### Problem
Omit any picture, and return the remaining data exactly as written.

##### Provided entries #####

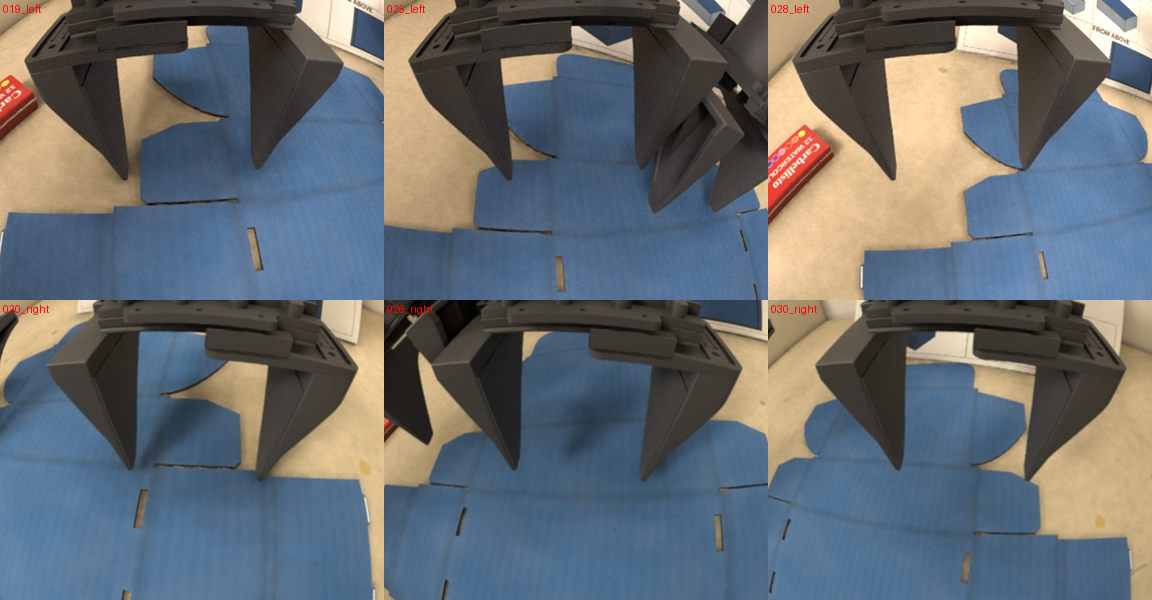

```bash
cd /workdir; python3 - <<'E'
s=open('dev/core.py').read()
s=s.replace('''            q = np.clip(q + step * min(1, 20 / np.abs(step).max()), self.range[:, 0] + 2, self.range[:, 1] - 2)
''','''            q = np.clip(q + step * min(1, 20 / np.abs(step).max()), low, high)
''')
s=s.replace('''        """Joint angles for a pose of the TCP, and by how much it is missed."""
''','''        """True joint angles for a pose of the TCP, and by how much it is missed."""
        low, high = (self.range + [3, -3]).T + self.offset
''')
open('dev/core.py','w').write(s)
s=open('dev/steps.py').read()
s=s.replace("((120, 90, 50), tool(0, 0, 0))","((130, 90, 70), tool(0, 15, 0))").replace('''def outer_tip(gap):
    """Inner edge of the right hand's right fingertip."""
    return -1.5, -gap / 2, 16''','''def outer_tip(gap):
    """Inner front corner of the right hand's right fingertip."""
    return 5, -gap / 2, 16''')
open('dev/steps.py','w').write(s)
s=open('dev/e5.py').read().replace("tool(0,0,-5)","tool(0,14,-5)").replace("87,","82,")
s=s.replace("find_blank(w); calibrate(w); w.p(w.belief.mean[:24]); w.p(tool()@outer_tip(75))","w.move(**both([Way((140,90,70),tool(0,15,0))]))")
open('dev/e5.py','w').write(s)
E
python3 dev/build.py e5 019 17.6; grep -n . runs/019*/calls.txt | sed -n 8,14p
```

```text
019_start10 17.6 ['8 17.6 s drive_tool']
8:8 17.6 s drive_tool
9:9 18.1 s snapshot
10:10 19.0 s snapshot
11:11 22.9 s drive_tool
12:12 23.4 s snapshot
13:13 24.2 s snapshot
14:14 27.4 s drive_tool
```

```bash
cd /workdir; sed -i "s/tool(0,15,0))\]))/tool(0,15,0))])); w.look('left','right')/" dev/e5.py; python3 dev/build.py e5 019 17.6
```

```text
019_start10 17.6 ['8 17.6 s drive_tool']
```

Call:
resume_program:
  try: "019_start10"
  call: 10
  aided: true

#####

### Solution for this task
```bash
cd /workdir; python3 - <<'E'
s=open('dev/core.py').read()
s=s.replace('''            q = np.clip(q + step * min(1, 20 / np.abs(step).max()), self.range[:, 0] + 2, self.range[:, 1] - 2)
''','''            q = np.clip(q + step * min(1, 20 / np.abs(step).max()), low, high)
''')
s=s.replace('''        """Joint angles for a pose of the TCP, and by how much it is missed."""
''','''        """True joint angles for a pose of the TCP, and by how much it is missed."""
        low, high = (self.range + [3, -3]).T + self.offset
''')
open('dev/core.py','w').write(s)
s=open('dev/steps.py').read()
s=s.replace("((120, 90, 50), tool(0, 0, 0))","((130, 90, 70), tool(0, 15, 0))").replace('''def outer_tip(gap):
    """Inner edge of the right hand's right fingertip."""
    return -1.5, -gap / 2, 16''','''def outer_tip(gap):
    """Inner front corner of the right hand's right fingertip."""
    return 5, -gap / 2, 16''')
open('dev/steps.py','w').write(s)
s=open('dev/e5.py').read().replace("tool(0,0,-5)","tool(0,14,-5)").replace("87,","82,")
s=s.replace("find_blank(w); calibrate(w); w.p(w.belief.mean[:24]); w.p(tool()@outer_tip(75))","w.move(**both([Way((140,90,70),tool(0,15,0))]))")
open('dev/e5.py','w').write(s)
E
python3 dev/build.py e5 019 17.6; grep -n . runs/019*/calls.txt | sed -n 8,14p
```

```text
019_start10 17.6 ['8 17.6 s drive_tool']
8:8 17.6 s drive_tool
9:9 18.1 s snapshot
10:10 19.0 s snapshot
11:11 22.9 s drive_tool
12:12 23.4 s snapshot
13:13 24.2 s snapshot
14:14 27.4 s drive_tool
```

```bash
cd /workdir; sed -i "s/tool(0,15,0))\]))/tool(0,15,0))])); w.look('left','right')/" dev/e5.py; python3 dev/build.py e5 019 17.6
```

```text
019_start10 17.6 ['8 17.6 s drive_tool']
```

Call:
resume_program:
  try: "019_start10"
  call: 10
  aided: true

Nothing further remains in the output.